I shouldn’t be too surprised by the existence of parallel universes—or even of parallel childhoods. Sometimes, I become lulled into a false sense of security by the homogeneity of growing up in America. I can meet someone my age from anywhere else in the country and chances are we grew up watching the same cartoons, eating the same snack foods, and learning the same lessons. If you’re in your thirties now, at some point you watched Ninja Turtles, ate Dunkaroos, and made a construction paper pilgrim hat in school. If you did all three in the same twenty-four hour period, your diary undoubtedly included the words, “Best day ever.” You could give up on life after that because you’d officially peaked. That’s why it’s genuinely alarming when there’s something as popular as The Story of Ping that I’ve never even heard of before. I must admit, however, that such discoveries aren’t as rare for me as they used to be. I have a teenager now, and she constantly uses words I’m convinced she made up just to mess with me. The other day, she used “gyaut” in a sentence, which I had to ask her to repeat, spell, and define. Even after that, I’m still not sure I understand it. My best guess is it has something to do with yachts. My younger kids are just as bad. They pick up the worst of the worst from YouTube. I’ve heard the phrase “Skibidi Toilet” more times than I care to admit, but I’ll die before I ask anyone to explain it. I could ban my kids from YouTube, but they’d just pick up these words from other kids who are still allowed to watch it. My only choice is to get with the times or to commit to forever being out of touch. I choose option two. I’m perfectly happy to remain in my own universe.

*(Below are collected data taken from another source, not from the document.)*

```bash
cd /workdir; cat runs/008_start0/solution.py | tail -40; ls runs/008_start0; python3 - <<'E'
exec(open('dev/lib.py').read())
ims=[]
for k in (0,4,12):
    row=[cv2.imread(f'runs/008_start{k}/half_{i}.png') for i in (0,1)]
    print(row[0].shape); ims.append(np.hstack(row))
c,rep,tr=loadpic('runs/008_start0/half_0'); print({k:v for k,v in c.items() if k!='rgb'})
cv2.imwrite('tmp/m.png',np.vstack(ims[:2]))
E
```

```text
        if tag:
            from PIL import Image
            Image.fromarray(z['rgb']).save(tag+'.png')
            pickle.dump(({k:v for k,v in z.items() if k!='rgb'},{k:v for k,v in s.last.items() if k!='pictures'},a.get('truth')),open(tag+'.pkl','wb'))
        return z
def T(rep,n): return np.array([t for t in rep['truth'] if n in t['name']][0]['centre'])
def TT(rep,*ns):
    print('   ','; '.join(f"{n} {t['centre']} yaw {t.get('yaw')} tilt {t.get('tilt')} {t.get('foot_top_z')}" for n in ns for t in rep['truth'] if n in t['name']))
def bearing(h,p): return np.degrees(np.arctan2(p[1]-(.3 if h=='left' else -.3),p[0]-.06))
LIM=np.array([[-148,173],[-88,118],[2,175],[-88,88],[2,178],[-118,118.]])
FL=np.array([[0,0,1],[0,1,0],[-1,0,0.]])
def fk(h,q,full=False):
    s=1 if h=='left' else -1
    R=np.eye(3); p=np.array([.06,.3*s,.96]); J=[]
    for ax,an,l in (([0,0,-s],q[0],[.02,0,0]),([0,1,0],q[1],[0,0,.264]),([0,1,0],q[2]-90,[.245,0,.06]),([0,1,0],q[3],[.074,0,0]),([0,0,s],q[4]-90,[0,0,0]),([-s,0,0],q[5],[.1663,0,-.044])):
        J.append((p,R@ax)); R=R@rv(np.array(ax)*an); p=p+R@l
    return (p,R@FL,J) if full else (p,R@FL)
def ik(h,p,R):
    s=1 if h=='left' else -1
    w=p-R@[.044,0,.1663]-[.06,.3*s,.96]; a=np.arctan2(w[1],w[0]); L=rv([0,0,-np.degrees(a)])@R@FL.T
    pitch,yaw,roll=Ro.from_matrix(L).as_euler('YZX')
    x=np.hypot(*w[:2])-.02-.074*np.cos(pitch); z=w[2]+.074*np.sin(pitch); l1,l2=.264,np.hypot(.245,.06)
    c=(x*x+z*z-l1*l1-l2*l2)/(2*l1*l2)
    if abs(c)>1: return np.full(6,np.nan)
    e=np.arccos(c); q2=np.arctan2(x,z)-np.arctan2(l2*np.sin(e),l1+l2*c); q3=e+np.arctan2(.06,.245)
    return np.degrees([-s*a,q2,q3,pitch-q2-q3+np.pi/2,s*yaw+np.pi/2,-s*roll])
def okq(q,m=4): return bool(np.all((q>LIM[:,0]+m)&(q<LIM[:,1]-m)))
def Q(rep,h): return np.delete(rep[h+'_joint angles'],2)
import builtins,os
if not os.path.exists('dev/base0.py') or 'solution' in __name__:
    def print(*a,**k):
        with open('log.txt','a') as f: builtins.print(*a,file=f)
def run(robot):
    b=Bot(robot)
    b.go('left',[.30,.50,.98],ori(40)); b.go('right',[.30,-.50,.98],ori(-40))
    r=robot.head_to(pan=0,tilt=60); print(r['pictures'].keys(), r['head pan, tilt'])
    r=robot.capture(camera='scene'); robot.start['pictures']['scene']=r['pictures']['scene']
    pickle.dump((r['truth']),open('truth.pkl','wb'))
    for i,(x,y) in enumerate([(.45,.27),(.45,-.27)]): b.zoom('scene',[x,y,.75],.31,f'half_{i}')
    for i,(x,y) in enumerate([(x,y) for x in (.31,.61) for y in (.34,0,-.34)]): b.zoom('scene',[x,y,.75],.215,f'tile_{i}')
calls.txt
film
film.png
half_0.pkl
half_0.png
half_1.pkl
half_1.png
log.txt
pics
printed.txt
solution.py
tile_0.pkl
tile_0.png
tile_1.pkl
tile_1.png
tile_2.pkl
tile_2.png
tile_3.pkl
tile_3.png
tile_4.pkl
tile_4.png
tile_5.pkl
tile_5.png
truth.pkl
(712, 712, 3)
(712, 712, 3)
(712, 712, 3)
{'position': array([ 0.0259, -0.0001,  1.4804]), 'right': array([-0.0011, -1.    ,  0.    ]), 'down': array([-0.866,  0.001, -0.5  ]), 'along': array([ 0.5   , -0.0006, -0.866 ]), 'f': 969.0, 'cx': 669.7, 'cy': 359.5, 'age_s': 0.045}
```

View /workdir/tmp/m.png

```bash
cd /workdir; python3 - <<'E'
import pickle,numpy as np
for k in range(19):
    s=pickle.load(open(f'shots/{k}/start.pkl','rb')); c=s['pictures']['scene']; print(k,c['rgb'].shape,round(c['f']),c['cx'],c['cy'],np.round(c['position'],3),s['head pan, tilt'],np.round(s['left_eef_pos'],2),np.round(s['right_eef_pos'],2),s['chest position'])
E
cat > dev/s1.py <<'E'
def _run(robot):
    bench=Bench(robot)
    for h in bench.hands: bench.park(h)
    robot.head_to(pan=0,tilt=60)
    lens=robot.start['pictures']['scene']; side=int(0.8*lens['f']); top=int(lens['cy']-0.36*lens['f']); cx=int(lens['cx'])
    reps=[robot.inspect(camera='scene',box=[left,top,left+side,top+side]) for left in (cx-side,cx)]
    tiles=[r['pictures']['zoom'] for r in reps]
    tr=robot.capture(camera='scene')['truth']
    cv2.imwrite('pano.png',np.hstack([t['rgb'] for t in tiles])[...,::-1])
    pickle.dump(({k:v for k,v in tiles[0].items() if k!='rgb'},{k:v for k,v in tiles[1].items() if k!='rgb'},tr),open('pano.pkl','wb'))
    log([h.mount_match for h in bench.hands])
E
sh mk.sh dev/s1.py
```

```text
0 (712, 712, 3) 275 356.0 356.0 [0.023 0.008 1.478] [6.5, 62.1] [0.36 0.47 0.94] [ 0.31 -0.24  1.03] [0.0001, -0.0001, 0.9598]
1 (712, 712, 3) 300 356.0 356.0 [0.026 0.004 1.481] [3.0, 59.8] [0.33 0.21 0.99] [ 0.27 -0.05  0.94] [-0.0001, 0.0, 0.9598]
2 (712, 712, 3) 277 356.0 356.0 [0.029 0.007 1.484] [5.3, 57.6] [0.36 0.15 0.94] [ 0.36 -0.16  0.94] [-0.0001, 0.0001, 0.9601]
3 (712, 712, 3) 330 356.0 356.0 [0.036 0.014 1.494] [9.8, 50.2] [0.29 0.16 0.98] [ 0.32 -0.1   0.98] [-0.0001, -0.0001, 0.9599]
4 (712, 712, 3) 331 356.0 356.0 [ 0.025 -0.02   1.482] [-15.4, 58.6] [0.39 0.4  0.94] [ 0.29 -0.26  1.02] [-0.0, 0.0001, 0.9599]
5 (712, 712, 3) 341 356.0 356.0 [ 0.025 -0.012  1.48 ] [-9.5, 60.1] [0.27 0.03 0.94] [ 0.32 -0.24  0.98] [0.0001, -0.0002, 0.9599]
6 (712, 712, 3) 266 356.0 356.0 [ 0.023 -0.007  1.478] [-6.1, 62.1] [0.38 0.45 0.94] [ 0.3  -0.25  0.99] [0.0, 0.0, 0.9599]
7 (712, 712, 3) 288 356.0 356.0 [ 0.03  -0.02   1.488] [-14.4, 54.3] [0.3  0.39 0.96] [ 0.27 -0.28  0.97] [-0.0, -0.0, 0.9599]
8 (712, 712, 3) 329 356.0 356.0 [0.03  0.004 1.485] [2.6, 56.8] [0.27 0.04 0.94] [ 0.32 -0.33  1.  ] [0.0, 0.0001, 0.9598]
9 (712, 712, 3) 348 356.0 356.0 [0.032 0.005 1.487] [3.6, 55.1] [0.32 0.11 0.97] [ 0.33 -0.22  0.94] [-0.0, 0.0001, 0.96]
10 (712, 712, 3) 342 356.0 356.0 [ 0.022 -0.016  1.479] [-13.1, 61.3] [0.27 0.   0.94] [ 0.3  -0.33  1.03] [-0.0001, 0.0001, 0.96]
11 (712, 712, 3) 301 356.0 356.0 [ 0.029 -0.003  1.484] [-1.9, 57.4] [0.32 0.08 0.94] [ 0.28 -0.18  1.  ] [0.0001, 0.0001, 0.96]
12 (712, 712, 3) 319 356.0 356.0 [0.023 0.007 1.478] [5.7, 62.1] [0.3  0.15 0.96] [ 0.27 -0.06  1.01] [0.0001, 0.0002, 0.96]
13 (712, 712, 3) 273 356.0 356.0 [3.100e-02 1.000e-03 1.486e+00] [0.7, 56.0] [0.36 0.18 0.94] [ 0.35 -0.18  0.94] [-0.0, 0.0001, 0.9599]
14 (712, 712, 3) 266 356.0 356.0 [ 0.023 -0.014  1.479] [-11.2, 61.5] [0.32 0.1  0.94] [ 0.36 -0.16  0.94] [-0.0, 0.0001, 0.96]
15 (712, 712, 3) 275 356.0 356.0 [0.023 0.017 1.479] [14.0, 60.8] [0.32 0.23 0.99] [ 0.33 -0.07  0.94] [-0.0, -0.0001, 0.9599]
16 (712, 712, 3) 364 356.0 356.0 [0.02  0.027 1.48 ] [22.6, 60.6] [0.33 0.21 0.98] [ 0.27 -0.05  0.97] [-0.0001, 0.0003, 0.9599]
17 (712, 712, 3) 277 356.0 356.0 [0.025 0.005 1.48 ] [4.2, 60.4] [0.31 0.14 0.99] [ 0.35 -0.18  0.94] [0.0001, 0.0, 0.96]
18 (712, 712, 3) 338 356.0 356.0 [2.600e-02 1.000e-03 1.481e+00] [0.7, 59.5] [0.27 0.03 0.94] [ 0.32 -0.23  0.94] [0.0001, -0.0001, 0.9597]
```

Anyway, that’s all I’ve got for now. Catch you next time.
James
OK, so I'm not saying I know all the books, but I did read ALOT as a child (and still do now as an adult) and I don't know this book (and it seems like the kind of thing you'd remember knowing). Hopefully that helps validate your multiverse theory.
Like my sister would have said “I just had breakfast”… a sentence that means “I just found out something new” ( it sounds still weird in Spanish and I have never heard anyone else, besides my family, to use that in any context.
Never have I ever heard about The Story of Ping. What a dreadful story! And as an elementary teacher I read many stories with my students ( also I have seen thousands of book covers while checking what they were planning to read at home).
Regarding the new words you mentioned. I google them and apparently I will have to clear my browser, too, due to the meaning of the first one. I also need to be prescribed an amnesia pill to forget the disgusting image of the second one. Thanks, James! Now I understand why human arrive to an age where they rather die than try to keep up with new trends. Lol.